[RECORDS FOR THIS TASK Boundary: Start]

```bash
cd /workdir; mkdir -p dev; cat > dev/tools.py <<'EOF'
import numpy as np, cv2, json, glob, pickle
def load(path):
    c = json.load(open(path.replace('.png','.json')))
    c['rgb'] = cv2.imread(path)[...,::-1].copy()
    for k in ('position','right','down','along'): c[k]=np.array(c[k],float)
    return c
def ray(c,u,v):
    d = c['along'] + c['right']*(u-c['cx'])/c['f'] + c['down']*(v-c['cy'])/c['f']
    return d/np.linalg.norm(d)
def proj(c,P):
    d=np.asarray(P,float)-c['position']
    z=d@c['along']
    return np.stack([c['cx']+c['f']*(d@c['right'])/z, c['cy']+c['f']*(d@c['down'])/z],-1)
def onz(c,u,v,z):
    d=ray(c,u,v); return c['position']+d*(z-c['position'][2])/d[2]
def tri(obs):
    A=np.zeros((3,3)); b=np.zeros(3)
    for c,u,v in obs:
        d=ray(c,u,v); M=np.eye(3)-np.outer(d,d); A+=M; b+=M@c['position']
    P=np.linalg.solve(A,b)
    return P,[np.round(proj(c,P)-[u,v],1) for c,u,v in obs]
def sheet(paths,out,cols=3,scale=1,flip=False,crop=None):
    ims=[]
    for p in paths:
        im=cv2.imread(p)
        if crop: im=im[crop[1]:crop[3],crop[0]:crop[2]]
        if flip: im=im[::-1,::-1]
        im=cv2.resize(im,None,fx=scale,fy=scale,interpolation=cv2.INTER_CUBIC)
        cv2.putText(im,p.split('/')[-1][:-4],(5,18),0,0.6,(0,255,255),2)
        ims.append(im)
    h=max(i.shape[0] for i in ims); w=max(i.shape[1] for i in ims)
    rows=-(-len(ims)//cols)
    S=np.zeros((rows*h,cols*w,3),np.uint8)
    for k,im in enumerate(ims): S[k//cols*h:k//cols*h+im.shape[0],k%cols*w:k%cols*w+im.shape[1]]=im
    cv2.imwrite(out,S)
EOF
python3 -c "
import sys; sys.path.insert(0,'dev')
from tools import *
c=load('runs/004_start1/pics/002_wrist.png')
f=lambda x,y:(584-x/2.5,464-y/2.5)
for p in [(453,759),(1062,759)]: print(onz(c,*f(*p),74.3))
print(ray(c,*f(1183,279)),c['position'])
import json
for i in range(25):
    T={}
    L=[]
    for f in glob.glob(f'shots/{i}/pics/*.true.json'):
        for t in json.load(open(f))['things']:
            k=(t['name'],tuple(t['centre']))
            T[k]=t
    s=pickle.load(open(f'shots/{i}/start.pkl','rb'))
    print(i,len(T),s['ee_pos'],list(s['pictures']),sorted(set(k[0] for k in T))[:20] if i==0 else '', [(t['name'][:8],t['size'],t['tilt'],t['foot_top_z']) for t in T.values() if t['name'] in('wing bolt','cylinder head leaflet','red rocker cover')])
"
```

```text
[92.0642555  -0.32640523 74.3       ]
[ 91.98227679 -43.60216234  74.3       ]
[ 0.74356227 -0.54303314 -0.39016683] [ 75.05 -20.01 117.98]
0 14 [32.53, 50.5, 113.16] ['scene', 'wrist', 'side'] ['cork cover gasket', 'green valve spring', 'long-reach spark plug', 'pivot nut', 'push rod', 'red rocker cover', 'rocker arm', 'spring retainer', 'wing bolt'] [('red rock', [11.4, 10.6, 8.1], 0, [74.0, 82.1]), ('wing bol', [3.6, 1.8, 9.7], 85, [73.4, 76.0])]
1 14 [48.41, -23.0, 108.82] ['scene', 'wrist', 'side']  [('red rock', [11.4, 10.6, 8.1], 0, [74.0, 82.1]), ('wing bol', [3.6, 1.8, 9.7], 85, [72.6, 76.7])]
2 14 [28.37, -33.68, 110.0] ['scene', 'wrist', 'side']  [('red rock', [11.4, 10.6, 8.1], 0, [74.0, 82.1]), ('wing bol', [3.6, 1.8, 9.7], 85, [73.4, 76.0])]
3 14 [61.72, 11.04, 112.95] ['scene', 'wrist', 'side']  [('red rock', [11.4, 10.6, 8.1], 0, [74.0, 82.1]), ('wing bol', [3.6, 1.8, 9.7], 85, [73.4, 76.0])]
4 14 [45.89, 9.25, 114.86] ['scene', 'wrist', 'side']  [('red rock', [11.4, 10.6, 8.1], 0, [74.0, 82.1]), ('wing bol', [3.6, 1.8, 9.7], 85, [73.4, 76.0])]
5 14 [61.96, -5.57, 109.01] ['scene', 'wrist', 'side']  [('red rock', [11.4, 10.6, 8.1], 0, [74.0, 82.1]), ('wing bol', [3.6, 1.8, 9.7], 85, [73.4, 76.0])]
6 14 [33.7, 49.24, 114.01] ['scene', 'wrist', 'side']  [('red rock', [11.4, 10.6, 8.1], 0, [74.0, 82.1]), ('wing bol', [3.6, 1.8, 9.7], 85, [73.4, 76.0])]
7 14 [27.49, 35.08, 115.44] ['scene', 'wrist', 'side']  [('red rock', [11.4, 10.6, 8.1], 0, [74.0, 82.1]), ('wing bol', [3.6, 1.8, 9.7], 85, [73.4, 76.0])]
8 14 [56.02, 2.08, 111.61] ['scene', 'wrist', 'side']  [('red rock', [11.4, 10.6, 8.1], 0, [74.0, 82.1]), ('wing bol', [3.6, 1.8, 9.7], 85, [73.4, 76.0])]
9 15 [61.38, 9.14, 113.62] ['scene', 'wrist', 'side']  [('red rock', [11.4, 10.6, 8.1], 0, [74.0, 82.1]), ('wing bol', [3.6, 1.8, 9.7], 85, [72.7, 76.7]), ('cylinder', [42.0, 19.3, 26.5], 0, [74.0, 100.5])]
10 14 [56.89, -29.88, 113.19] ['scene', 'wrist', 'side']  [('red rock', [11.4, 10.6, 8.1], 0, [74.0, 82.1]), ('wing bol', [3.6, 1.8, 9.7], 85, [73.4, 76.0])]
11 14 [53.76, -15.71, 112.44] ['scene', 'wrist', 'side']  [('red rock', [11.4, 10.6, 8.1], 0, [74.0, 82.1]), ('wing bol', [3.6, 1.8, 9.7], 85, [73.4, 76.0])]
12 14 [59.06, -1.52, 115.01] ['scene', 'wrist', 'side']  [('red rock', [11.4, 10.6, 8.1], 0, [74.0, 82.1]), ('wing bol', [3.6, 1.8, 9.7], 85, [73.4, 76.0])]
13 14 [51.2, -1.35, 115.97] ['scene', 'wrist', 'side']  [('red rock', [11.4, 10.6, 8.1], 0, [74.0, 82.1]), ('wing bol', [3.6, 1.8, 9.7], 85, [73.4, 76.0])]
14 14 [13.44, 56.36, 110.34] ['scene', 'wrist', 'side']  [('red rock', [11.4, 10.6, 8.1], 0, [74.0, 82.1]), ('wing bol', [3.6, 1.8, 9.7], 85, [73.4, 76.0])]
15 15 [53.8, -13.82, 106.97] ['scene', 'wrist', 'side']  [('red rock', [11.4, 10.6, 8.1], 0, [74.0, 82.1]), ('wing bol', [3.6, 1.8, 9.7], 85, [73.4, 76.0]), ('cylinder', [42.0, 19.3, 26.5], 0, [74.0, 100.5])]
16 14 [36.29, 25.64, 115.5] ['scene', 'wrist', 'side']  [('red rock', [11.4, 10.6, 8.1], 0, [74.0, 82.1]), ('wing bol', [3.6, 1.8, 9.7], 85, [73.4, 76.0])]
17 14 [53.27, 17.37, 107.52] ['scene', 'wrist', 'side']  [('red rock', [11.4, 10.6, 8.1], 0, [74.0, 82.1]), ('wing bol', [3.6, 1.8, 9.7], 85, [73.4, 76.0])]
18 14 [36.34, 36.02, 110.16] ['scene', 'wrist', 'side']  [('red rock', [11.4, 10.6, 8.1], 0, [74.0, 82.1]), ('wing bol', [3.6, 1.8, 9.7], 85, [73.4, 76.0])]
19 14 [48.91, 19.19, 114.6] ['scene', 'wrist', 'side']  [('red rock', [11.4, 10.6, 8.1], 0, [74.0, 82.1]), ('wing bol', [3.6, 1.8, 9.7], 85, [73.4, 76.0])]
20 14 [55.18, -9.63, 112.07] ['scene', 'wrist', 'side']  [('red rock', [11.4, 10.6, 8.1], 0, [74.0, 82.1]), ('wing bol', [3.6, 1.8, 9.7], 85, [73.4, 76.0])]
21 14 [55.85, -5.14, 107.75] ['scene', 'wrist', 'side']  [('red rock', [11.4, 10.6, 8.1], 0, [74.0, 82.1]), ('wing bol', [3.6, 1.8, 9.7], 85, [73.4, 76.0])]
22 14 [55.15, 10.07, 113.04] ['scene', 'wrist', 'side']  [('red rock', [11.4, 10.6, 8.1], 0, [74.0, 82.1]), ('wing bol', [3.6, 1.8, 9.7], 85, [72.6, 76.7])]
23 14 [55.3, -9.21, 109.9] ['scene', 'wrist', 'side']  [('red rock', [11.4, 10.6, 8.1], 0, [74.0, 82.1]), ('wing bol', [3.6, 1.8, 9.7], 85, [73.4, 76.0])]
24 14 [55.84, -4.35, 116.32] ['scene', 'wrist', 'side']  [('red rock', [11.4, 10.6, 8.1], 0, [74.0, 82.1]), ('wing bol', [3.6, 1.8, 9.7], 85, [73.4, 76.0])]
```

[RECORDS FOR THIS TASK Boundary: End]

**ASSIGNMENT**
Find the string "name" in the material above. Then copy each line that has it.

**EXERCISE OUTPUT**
            k=(t['name'],tuple(t['centre']))
    print(i,len(T),s['ee_pos'],list(s['pictures']),sorted(set(k[0] for k in T))[:20] if i==0 else '', [(t['name'][:8],t['size'],t['tilt'],t['foot_top_z']) for t in T.values() if t['name'] in('wing bolt','cylinder head leaflet','red rocker cover')])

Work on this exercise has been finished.